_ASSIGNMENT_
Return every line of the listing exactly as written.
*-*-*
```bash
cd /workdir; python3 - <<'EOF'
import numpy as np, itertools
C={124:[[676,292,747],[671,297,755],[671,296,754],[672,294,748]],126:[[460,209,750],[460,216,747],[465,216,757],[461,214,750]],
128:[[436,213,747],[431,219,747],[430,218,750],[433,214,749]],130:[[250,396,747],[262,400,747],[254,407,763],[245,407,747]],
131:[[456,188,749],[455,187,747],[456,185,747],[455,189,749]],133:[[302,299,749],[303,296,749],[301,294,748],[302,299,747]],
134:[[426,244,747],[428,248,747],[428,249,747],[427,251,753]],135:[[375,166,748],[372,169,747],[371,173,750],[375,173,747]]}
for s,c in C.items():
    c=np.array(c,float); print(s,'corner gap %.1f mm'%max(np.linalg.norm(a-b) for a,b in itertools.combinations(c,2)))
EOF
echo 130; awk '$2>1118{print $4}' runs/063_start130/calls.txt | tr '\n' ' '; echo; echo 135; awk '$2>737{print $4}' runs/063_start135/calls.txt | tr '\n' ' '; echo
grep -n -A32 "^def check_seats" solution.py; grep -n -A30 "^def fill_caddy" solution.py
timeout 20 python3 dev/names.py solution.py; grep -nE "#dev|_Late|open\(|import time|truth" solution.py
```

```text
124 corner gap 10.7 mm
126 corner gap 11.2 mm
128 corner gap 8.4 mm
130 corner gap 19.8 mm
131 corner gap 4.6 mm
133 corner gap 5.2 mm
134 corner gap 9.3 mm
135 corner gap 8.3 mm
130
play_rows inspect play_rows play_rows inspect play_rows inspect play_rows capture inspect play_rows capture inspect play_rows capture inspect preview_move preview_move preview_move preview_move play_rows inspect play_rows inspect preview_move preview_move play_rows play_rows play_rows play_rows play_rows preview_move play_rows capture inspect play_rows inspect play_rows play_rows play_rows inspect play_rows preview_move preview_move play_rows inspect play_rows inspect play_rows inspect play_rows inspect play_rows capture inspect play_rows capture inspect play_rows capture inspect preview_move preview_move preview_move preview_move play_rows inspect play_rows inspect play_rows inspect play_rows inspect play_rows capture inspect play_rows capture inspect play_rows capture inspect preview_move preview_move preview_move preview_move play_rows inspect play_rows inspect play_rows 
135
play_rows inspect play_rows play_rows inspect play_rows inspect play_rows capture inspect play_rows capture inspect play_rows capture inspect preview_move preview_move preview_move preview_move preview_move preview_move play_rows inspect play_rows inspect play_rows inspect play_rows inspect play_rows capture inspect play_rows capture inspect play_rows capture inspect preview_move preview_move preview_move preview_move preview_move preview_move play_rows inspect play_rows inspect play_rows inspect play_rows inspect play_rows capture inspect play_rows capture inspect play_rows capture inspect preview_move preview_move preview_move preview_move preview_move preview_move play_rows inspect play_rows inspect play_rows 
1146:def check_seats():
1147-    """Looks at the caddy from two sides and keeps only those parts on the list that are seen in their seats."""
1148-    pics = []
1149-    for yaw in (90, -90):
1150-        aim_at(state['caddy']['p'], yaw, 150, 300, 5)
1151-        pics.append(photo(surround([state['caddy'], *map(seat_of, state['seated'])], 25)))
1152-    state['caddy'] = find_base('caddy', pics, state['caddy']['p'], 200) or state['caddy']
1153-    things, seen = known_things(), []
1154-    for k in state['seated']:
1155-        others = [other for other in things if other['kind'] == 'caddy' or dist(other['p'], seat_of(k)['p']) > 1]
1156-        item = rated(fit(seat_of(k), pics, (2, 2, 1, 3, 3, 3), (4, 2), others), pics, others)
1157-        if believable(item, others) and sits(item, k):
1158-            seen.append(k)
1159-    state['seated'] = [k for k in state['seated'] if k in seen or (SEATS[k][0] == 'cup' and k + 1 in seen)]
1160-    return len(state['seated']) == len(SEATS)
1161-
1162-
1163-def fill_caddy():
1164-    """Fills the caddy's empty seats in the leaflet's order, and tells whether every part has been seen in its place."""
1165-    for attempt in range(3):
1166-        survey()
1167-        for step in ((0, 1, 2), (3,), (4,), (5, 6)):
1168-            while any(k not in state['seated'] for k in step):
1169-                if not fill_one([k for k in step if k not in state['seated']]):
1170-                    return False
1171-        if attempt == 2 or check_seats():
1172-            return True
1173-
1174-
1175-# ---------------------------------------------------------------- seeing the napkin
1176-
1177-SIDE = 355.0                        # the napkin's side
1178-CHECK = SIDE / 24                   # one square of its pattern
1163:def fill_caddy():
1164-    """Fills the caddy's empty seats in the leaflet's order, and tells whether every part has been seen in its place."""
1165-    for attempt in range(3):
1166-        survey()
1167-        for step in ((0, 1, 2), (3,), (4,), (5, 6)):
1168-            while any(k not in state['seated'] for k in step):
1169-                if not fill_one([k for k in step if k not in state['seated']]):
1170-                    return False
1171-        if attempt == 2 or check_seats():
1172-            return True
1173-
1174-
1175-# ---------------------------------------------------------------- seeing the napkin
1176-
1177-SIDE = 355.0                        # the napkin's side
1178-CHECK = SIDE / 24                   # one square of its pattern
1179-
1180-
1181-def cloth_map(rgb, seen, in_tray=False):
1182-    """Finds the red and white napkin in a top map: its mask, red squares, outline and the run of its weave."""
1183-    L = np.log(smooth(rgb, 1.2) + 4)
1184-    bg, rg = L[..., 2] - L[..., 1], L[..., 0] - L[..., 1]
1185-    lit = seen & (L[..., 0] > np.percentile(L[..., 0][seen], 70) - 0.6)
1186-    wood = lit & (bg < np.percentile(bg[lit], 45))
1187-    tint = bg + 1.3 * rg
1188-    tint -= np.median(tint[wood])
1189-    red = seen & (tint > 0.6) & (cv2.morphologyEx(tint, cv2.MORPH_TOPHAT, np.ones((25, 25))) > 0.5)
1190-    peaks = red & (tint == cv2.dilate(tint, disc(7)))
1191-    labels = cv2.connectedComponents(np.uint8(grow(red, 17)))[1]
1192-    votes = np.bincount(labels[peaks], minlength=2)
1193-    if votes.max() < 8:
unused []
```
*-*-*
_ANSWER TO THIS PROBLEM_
```bash
cd /workdir; python3 - <<'EOF'
import numpy as np, itertools
C={124:[[676,292,747],[671,297,755],[671,296,754],[672,294,748]],126:[[460,209,750],[460,216,747],[465,216,757],[461,214,750]],
128:[[436,213,747],[431,219,747],[430,218,750],[433,214,749]],130:[[250,396,747],[262,400,747],[254,407,763],[245,407,747]],
131:[[456,188,749],[455,187,747],[456,185,747],[455,189,749]],133:[[302,299,749],[303,296,749],[301,294,748],[302,299,747]],
134:[[426,244,747],[428,248,747],[428,249,747],[427,251,753]],135:[[375,166,748],[372,169,747],[371,173,750],[375,173,747]]}
for s,c in C.items():
    c=np.array(c,float); print(s,'corner gap %.1f mm'%max(np.linalg.norm(a-b) for a,b in itertools.combinations(c,2)))
EOF
echo 130; awk '$2>1118{print $4}' runs/063_start130/calls.txt | tr '\n' ' '; echo; echo 135; awk '$2>737{print $4}' runs/063_start135/calls.txt | tr '\n' ' '; echo
grep -n -A32 "^def check_seats" solution.py; grep -n -A30 "^def fill_caddy" solution.py
timeout 20 python3 dev/names.py solution.py; grep -nE "#dev|_Late|open\(|import time|truth" solution.py
```

```text
124 corner gap 10.7 mm
126 corner gap 11.2 mm
128 corner gap 8.4 mm
130 corner gap 19.8 mm
131 corner gap 4.6 mm
133 corner gap 5.2 mm
134 corner gap 9.3 mm
135 corner gap 8.3 mm
130
play_rows inspect play_rows play_rows inspect play_rows inspect play_rows capture inspect play_rows capture inspect play_rows capture inspect preview_move preview_move preview_move preview_move play_rows inspect play_rows inspect preview_move preview_move play_rows play_rows play_rows play_rows play_rows preview_move play_rows capture inspect play_rows inspect play_rows play_rows play_rows inspect play_rows preview_move preview_move play_rows inspect play_rows inspect play_rows inspect play_rows inspect play_rows capture inspect play_rows capture inspect play_rows capture inspect preview_move preview_move preview_move preview_move play_rows inspect play_rows inspect play_rows inspect play_rows inspect play_rows capture inspect play_rows capture inspect play_rows capture inspect preview_move preview_move preview_move preview_move play_rows inspect play_rows inspect play_rows 
135
play_rows inspect play_rows play_rows inspect play_rows inspect play_rows capture inspect play_rows capture inspect play_rows capture inspect preview_move preview_move preview_move preview_move preview_move preview_move play_rows inspect play_rows inspect play_rows inspect play_rows inspect play_rows capture inspect play_rows capture inspect play_rows capture inspect preview_move preview_move preview_move preview_move preview_move preview_move play_rows inspect play_rows inspect play_rows inspect play_rows inspect play_rows capture inspect play_rows capture inspect play_rows capture inspect preview_move preview_move preview_move preview_move preview_move preview_move play_rows inspect play_rows inspect play_rows 
1146:def check_seats():
1147-    """Looks at the caddy from two sides and keeps only those parts on the list that are seen in their seats."""
1148-    pics = []
1149-    for yaw in (90, -90):
1150-        aim_at(state['caddy']['p'], yaw, 150, 300, 5)
1151-        pics.append(photo(surround([state['caddy'], *map(seat_of, state['seated'])], 25)))
1152-    state['caddy'] = find_base('caddy', pics, state['caddy']['p'], 200) or state['caddy']
1153-    things, seen = known_things(), []
1154-    for k in state['seated']:
1155-        others = [other for other in things if other['kind'] == 'caddy' or dist(other['p'], seat_of(k)['p']) > 1]
1156-        item = rated(fit(seat_of(k), pics, (2, 2, 1, 3, 3, 3), (4, 2), others), pics, others)
1157-        if believable(item, others) and sits(item, k):
1158-            seen.append(k)
1159-    state['seated'] = [k for k in state['seated'] if k in seen or (SEATS[k][0] == 'cup' and k + 1 in seen)]
1160-    return len(state['seated']) == len(SEATS)
1161-
1162-
1163-def fill_caddy():
1164-    """Fills the caddy's empty seats in the leaflet's order, and tells whether every part has been seen in its place."""
1165-    for attempt in range(3):
1166-        survey()
1167-        for step in ((0, 1, 2), (3,), (4,), (5, 6)):
1168-            while any(k not in state['seated'] for k in step):
1169-                if not fill_one([k for k in step if k not in state['seated']]):
1170-                    return False
1171-        if attempt == 2 or check_seats():
1172-            return True
1173-
1174-
1175-# ---------------------------------------------------------------- seeing the napkin
1176-
1177-SIDE = 355.0                        # the napkin's side
1178-CHECK = SIDE / 24                   # one square of its pattern
1163:def fill_caddy():
1164-    """Fills the caddy's empty seats in the leaflet's order, and tells whether every part has been seen in its place."""
1165-    for attempt in range(3):
1166-        survey()
1167-        for step in ((0, 1, 2), (3,), (4,), (5, 6)):
1168-            while any(k not in state['seated'] for k in step):
1169-                if not fill_one([k for k in step if k not in state['seated']]):
1170-                    return False
1171-        if attempt == 2 or check_seats():
1172-            return True
1173-
1174-
1175-# ---------------------------------------------------------------- seeing the napkin
1176-
1177-SIDE = 355.0                        # the napkin's side
1178-CHECK = SIDE / 24                   # one square of its pattern
1179-
1180-
1181-def cloth_map(rgb, seen, in_tray=False):
1182-    """Finds the red and white napkin in a top map: its mask, red squares, outline and the run of its weave."""
1183-    L = np.log(smooth(rgb, 1.2) + 4)
1184-    bg, rg = L[..., 2] - L[..., 1], L[..., 0] - L[..., 1]
1185-    lit = seen & (L[..., 0] > np.percentile(L[..., 0][seen], 70) - 0.6)
1186-    wood = lit & (bg < np.percentile(bg[lit], 45))
1187-    tint = bg + 1.3 * rg
1188-    tint -= np.median(tint[wood])
1189-    red = seen & (tint > 0.6) & (cv2.morphologyEx(tint, cv2.MORPH_TOPHAT, np.ones((25, 25))) > 0.5)
1190-    peaks = red & (tint == cv2.dilate(tint, disc(7)))
1191-    labels = cv2.connectedComponents(np.uint8(grow(red, 17)))[1]
1192-    votes = np.bincount(labels[peaks], minlength=2)
1193-    if votes.max() < 8:
unused []
```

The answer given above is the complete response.